This month, Paul Carter fesses up to musical inadequacy and finds that he is made an offer he can’t refuse

plumberDespite the perceived severity of my impairment (by others I should stress, not me), in my mind I’m Pelé in his prime. It has to be said that there are very few tasks or activities than I come across during the course of my daily life that I find beyond my capabilities.

Partly, this is because I know my limits. I am a terrible harpist, for instance.

In my long, bitter and partially drink addled lifetime I have come to have a relatively decent grasp of what I can and cannot do, and tend to find ways of avoiding those things I find difficult. Usually by just not doing them altogether. This did cause problems when I initially began living alone. The infamous summer of 1998 when I ran out of clean clothes was memorable for all concerned, although sadly for the wrong reasons. I also had to admit defeat recently when my garden began resembling a micro-climate from the Amazonian Basin. Nobody should need to machete their way through to their own back door.

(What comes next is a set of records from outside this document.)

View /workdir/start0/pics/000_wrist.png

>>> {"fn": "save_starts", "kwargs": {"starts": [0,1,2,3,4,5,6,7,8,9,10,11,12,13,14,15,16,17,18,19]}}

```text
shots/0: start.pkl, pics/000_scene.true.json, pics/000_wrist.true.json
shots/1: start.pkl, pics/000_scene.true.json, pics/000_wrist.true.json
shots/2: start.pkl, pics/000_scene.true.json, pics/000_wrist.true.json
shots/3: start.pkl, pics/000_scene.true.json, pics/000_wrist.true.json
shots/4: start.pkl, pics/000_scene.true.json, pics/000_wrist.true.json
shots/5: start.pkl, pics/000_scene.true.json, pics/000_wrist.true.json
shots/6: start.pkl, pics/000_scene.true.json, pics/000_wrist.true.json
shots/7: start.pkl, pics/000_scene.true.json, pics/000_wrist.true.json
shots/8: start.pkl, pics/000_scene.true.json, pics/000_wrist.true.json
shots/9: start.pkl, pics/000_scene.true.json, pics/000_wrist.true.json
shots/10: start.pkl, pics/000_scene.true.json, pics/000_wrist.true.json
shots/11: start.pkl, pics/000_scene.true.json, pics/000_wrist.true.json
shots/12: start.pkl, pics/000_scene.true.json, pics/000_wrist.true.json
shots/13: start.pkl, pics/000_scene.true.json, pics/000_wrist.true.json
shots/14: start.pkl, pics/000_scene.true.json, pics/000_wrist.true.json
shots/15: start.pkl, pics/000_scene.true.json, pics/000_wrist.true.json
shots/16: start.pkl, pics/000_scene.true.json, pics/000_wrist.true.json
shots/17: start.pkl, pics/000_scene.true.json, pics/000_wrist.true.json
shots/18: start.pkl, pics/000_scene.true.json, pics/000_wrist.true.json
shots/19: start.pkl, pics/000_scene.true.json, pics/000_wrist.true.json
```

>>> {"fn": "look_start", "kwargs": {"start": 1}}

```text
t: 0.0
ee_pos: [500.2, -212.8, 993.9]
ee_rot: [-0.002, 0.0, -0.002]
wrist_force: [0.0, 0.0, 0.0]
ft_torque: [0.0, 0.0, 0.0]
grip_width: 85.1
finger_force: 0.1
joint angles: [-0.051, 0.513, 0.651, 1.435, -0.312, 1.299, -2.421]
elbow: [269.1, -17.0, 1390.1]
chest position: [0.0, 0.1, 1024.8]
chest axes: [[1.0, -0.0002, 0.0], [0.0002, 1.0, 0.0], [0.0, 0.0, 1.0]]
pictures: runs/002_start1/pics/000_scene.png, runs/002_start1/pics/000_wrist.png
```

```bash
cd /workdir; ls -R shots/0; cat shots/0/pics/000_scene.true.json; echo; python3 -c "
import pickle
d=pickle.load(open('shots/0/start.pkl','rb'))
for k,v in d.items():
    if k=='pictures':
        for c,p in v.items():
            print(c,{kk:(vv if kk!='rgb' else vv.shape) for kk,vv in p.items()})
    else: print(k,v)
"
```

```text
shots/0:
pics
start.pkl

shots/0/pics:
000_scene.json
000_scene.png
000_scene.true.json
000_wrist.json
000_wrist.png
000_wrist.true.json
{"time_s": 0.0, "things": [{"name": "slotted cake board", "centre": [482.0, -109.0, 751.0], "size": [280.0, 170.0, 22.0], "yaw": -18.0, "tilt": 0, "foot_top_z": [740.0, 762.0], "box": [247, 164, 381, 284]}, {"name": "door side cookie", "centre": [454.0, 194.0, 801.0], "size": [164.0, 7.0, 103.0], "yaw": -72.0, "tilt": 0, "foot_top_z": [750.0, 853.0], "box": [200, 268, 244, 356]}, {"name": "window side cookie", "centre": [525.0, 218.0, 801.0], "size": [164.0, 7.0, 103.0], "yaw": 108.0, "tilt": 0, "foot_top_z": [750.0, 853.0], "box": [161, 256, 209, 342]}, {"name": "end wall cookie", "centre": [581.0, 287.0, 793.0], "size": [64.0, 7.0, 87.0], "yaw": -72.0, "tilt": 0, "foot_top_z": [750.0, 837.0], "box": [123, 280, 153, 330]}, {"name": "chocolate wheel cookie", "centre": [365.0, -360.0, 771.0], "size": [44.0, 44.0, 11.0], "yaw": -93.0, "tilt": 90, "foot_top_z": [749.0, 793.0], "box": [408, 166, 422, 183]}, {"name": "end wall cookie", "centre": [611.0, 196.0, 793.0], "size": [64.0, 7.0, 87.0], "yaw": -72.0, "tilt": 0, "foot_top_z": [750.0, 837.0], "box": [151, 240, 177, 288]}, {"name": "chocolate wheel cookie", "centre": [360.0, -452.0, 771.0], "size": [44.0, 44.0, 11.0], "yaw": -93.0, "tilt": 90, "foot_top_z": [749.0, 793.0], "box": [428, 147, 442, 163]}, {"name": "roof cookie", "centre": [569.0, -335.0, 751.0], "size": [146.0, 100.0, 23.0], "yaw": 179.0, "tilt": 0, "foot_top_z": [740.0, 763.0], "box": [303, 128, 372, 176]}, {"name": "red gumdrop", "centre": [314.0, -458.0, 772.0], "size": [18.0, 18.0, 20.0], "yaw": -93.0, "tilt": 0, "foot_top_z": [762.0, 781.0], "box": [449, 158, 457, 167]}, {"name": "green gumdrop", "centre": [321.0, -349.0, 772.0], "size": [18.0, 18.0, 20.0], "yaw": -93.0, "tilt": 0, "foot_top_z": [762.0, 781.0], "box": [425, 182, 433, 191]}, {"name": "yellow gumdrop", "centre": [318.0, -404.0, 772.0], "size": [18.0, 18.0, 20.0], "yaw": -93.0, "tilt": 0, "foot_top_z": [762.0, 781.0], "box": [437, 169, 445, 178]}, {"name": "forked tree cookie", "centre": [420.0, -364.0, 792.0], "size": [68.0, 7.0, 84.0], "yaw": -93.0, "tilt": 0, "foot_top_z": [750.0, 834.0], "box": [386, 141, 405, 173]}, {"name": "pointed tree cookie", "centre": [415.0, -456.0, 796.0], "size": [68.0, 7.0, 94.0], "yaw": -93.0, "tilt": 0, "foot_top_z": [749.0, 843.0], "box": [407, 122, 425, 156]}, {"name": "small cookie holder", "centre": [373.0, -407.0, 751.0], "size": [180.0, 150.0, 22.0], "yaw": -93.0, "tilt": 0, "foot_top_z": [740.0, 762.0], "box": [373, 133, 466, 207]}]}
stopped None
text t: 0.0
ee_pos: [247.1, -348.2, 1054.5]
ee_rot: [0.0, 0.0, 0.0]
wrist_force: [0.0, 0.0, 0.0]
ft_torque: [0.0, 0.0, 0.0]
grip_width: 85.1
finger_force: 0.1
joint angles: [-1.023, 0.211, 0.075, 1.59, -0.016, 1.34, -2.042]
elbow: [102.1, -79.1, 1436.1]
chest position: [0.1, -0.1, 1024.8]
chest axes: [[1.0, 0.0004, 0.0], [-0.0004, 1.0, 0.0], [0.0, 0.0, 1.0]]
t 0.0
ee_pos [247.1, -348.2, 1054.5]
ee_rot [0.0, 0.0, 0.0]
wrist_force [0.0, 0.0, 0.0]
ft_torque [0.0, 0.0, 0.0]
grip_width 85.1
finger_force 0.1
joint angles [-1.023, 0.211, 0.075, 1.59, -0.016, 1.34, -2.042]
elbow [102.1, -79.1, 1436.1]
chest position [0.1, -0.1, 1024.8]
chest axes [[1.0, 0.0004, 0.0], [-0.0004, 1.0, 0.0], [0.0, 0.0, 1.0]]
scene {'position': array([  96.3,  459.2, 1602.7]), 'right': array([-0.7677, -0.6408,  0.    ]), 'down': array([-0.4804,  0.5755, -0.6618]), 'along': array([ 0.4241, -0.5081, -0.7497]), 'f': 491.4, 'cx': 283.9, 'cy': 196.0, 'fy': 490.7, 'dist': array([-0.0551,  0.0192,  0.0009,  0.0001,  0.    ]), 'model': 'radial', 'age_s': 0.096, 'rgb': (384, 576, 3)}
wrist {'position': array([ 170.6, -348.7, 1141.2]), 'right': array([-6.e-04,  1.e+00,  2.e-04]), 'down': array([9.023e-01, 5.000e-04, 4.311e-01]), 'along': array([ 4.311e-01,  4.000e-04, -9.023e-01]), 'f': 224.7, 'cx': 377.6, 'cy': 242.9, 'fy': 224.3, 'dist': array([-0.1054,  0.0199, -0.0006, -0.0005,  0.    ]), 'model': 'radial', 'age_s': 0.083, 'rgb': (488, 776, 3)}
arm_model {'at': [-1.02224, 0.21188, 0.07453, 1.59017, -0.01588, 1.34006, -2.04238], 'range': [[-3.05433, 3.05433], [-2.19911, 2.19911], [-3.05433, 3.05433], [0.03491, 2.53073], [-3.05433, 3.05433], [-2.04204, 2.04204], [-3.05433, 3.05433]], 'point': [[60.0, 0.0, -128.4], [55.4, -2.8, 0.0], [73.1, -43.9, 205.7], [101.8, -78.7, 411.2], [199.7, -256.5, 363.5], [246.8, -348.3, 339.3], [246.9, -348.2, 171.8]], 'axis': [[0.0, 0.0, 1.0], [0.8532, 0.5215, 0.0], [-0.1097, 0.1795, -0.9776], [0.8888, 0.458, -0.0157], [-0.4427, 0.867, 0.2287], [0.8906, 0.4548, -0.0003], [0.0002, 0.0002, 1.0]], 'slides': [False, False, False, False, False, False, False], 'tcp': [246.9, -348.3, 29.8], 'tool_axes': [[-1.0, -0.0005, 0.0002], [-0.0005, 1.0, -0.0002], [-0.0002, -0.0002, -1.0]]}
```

But it’s true to say that most disabled people have their own coping mechanisms for dealing with various things, and workarounds that while seeming totally normal and routine to us, would look absolutely ridiculous to the normals. I still live in fear that I’m going to be thrown out of my local supermarket when I’m spotted climbing the shelves in the chiller cabinets, for example. How else am I supposed to get to my pretentious Bavarian Weissbier?

Nowadays, though, I opt to pay someone far more skilled, and if I’m honest, motivated, than me to take care of life’s little challenges. My toilet decided to break the other day, while the tap on my bath decided to seize shut on the same day. I can assure you, this is not a good combination.

I was regaling anyone who would listen this tale in my local just the other day when a man going by the moniker of Tony the Tap introduced himself. With a name like that, he was either a plumber or in the Mafia. It could be both I suppose, though I suspect he would be inferior in rank to someone with a name like Stabby Joe. Anyway, I digress. Tony the Tap knew where I lived, (terrifying) and invited himself round the following day to “sort out my pipes” (doubly terrifying). As it was, Tony the Tap came, saw and conquered my problem. If you’re interested, I had a foreign body in my outlet pipe. Story of my life. Sweetest thing is, he refused payment, stating he’d rather help people in the neighbourhood than accept money, which even for someone as cynical as me, was rather humbling. Who said there’s no such thing as society?